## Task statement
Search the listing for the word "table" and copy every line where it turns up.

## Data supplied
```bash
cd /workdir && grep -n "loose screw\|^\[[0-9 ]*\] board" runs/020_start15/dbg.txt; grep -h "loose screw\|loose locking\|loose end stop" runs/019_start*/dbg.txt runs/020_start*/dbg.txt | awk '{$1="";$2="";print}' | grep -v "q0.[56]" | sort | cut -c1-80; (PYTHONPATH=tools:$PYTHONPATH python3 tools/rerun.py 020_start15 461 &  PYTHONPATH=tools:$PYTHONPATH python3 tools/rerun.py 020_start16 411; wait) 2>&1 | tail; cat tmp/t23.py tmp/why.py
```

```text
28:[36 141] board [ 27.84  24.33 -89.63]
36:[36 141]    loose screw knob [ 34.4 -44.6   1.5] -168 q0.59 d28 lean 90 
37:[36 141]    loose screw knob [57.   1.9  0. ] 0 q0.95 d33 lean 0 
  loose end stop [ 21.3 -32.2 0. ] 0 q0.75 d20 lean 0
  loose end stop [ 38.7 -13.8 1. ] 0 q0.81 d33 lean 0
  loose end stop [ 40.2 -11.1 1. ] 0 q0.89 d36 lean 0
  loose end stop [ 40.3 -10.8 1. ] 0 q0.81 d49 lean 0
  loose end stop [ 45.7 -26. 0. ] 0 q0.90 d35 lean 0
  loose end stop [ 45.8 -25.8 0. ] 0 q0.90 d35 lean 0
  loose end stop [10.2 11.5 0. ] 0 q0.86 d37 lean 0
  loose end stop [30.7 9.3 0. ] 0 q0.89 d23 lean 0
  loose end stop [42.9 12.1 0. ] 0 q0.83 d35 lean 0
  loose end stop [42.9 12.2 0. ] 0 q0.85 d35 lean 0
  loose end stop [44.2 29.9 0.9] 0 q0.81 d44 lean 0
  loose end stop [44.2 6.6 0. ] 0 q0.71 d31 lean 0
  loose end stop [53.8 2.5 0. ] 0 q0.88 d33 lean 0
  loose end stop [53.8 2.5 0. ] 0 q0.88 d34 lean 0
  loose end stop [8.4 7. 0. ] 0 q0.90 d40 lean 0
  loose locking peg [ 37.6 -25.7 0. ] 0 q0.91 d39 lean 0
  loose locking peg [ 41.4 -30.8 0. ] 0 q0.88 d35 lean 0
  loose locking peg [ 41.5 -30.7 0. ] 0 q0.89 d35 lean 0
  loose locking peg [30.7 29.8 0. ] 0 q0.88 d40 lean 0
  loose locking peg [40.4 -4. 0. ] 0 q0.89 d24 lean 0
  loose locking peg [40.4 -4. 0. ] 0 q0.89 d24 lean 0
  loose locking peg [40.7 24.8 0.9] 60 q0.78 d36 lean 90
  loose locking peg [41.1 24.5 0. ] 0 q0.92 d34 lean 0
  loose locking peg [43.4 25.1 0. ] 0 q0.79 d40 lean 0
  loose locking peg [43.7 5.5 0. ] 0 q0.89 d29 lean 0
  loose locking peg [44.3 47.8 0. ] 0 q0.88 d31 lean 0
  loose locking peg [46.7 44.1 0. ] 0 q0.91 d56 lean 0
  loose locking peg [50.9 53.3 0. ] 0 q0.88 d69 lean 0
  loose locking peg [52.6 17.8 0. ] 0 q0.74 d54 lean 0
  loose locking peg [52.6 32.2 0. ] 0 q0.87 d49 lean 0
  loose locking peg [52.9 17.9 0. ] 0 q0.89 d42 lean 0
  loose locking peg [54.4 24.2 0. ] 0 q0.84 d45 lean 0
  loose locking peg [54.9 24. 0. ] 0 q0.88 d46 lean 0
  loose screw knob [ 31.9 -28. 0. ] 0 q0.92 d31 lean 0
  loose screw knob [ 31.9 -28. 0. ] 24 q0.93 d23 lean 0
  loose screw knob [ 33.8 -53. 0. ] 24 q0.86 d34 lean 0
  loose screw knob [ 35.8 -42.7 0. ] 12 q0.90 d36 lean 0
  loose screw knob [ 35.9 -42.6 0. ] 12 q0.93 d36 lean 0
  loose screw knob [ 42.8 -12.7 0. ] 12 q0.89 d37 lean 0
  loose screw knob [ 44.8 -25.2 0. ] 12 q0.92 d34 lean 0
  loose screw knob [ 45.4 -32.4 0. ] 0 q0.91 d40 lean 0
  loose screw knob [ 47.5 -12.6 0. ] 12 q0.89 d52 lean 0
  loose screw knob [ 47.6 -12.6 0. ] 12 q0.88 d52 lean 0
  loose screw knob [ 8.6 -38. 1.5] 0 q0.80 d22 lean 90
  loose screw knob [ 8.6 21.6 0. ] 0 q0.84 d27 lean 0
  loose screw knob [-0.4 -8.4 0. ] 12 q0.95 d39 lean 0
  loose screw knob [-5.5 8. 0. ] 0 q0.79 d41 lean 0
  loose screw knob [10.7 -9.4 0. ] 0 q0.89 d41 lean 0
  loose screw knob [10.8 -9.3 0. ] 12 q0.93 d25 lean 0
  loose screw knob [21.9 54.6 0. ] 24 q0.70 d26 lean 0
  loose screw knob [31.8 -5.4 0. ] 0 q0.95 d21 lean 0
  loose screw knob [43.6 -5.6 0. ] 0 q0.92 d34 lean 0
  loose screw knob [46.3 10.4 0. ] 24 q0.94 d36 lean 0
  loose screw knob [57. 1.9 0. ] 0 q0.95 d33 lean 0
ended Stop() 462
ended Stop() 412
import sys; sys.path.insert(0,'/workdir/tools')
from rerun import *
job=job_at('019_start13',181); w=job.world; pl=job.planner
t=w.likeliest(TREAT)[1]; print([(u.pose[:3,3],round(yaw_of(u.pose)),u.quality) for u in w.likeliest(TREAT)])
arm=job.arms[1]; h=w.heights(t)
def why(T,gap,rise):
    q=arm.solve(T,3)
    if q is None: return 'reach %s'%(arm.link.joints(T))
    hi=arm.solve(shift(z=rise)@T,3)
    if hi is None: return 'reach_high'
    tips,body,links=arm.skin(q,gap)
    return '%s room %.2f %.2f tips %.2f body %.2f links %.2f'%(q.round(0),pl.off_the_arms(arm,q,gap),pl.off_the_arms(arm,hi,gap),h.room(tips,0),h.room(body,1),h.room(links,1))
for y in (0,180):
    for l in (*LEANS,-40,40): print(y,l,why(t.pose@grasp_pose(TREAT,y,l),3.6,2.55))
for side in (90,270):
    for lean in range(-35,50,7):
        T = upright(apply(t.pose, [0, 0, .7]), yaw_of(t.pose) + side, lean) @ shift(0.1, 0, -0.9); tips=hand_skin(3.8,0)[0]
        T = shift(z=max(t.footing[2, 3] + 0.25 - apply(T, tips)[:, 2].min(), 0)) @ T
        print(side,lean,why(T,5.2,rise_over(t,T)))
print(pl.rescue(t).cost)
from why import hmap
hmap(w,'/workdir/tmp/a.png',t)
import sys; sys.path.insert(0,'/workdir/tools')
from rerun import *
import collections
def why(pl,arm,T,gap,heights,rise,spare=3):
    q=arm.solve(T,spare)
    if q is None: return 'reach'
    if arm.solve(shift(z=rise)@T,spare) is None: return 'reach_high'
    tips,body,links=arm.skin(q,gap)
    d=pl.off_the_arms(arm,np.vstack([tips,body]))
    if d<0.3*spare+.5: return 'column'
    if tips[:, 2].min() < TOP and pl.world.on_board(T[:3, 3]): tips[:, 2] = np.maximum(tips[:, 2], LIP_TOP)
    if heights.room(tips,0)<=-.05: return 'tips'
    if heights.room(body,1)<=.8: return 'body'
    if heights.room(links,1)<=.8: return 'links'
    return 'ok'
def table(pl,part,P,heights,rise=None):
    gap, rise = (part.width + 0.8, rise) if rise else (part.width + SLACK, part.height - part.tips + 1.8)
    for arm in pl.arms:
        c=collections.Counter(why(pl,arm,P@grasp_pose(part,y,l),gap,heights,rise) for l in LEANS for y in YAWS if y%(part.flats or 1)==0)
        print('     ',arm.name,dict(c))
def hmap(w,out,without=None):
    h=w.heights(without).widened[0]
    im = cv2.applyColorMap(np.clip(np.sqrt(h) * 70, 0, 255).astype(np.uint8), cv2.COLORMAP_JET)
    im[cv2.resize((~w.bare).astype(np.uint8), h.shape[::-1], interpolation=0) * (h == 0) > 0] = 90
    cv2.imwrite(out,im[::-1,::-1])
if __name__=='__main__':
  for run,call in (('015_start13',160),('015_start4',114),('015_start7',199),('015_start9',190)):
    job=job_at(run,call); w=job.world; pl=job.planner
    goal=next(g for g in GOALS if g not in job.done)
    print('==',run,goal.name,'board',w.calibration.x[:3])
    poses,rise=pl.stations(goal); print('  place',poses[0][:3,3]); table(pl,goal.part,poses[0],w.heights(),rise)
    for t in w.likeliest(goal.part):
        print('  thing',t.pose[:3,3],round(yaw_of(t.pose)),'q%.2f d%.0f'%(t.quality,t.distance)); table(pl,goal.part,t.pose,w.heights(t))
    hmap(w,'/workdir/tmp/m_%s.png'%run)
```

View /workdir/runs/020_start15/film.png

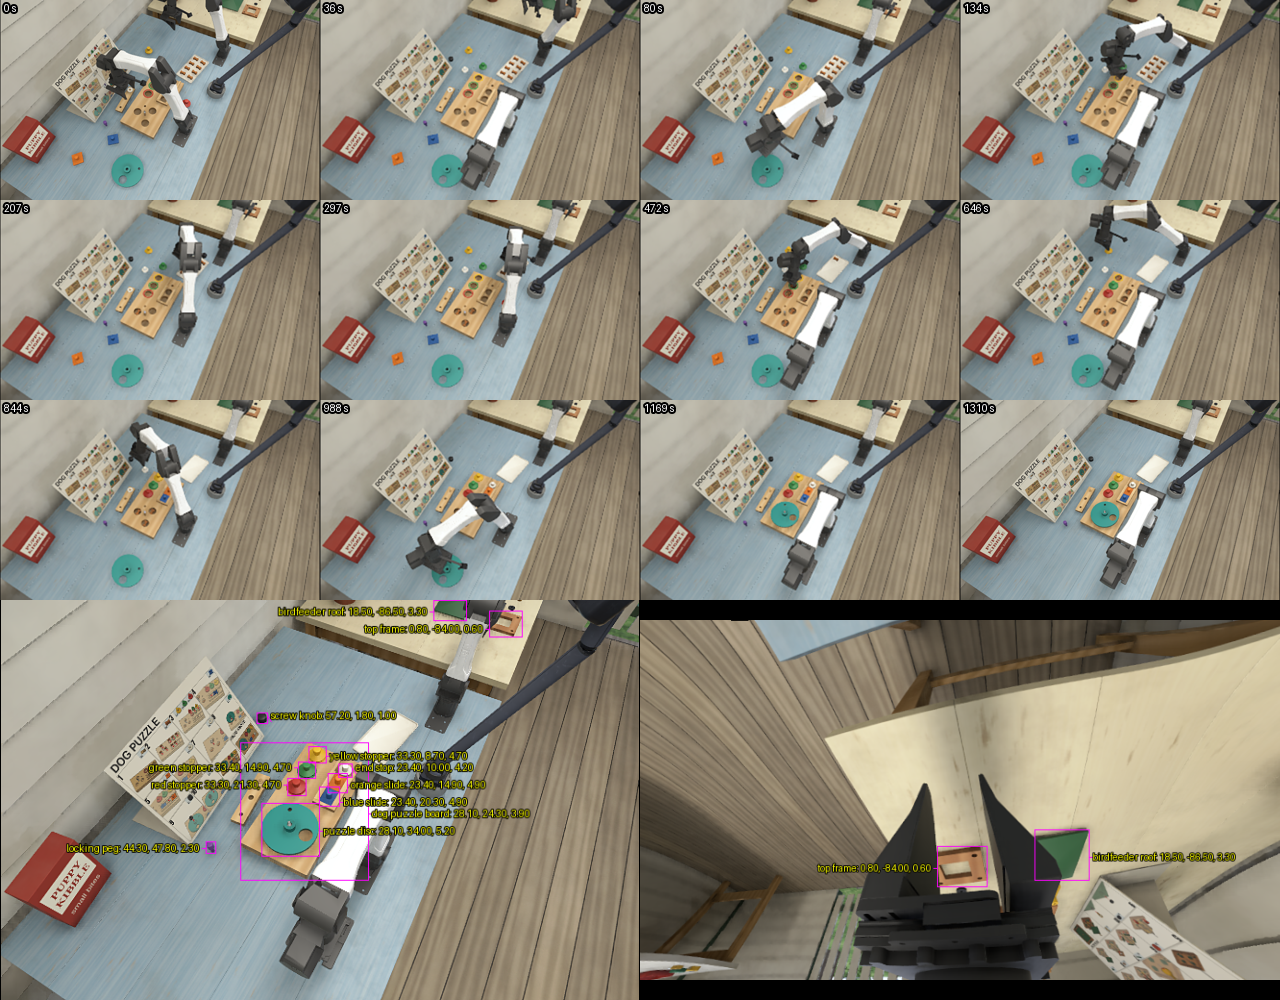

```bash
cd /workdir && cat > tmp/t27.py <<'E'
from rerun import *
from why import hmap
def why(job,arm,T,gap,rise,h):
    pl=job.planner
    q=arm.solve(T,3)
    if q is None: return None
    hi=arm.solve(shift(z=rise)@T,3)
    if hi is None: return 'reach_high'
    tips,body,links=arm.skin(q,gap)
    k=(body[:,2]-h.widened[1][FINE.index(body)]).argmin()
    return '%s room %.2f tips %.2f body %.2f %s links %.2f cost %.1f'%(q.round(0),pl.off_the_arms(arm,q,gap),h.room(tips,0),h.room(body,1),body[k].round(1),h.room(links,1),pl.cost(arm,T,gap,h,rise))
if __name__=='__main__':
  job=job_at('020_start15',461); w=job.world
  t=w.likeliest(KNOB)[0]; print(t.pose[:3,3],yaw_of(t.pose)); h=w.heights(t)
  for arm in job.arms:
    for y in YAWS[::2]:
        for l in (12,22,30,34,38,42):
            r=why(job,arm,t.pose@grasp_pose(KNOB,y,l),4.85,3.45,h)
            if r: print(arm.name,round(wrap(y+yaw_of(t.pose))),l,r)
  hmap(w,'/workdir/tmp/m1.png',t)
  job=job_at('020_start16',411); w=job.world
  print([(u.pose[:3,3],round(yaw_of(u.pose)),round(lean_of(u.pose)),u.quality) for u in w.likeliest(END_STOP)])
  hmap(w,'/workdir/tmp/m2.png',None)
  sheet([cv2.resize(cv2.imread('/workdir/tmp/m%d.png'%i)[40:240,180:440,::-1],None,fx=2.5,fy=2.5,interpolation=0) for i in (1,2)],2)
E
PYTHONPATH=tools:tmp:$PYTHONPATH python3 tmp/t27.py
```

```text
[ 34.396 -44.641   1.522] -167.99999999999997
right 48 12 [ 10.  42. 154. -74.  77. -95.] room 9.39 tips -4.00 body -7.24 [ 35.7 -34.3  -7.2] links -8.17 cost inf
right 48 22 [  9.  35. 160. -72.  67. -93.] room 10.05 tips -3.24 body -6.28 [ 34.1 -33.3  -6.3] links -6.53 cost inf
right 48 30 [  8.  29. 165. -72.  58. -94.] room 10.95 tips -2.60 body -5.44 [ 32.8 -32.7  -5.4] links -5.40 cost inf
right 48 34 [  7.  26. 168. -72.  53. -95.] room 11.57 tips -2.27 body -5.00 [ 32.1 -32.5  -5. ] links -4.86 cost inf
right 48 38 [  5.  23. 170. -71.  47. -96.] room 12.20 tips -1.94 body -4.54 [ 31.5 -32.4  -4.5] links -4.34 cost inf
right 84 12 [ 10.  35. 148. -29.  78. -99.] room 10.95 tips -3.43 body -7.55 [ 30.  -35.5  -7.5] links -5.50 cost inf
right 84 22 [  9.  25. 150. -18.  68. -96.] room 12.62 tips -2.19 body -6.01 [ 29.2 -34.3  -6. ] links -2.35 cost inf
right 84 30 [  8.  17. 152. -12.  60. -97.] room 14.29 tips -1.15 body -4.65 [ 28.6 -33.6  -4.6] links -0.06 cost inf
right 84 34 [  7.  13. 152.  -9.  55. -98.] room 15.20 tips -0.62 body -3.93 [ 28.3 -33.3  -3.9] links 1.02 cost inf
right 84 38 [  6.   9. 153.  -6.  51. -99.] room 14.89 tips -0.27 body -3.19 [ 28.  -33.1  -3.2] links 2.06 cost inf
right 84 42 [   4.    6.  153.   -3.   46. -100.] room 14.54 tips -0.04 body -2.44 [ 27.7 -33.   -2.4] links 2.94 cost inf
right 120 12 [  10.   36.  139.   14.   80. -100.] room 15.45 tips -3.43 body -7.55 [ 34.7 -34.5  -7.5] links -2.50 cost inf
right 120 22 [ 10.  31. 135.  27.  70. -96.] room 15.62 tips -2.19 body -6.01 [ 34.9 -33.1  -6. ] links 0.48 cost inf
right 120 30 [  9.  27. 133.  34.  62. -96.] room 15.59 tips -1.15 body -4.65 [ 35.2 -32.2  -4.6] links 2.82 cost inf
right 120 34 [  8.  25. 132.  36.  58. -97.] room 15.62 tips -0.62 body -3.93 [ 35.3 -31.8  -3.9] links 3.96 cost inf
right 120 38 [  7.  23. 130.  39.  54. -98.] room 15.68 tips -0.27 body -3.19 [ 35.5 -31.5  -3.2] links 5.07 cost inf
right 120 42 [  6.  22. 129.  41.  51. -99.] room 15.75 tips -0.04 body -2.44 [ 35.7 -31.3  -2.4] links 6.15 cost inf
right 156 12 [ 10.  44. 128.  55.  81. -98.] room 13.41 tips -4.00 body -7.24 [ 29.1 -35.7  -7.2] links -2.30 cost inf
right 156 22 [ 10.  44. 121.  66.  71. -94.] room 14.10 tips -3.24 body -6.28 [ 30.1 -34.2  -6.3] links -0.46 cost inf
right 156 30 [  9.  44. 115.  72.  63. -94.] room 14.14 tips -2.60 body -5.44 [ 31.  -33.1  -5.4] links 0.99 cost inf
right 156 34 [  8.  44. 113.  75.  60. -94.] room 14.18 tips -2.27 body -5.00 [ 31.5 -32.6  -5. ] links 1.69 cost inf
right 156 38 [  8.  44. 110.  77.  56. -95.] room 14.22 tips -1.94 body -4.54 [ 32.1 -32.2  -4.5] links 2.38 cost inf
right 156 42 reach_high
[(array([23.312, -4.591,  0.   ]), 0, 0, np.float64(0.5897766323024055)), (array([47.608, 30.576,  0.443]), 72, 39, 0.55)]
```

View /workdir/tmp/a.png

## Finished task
def table(pl,part,P,heights,rise=None):
    poses,rise=pl.stations(goal); print('  place',poses[0][:3,3]); table(pl,goal.part,poses[0],w.heights(),rise)
        print('  thing',t.pose[:3,3],round(yaw_of(t.pose)),'q%.2f d%.0f'%(t.quality,t.distance)); table(pl,goal.part,t.pose,w.heights(t))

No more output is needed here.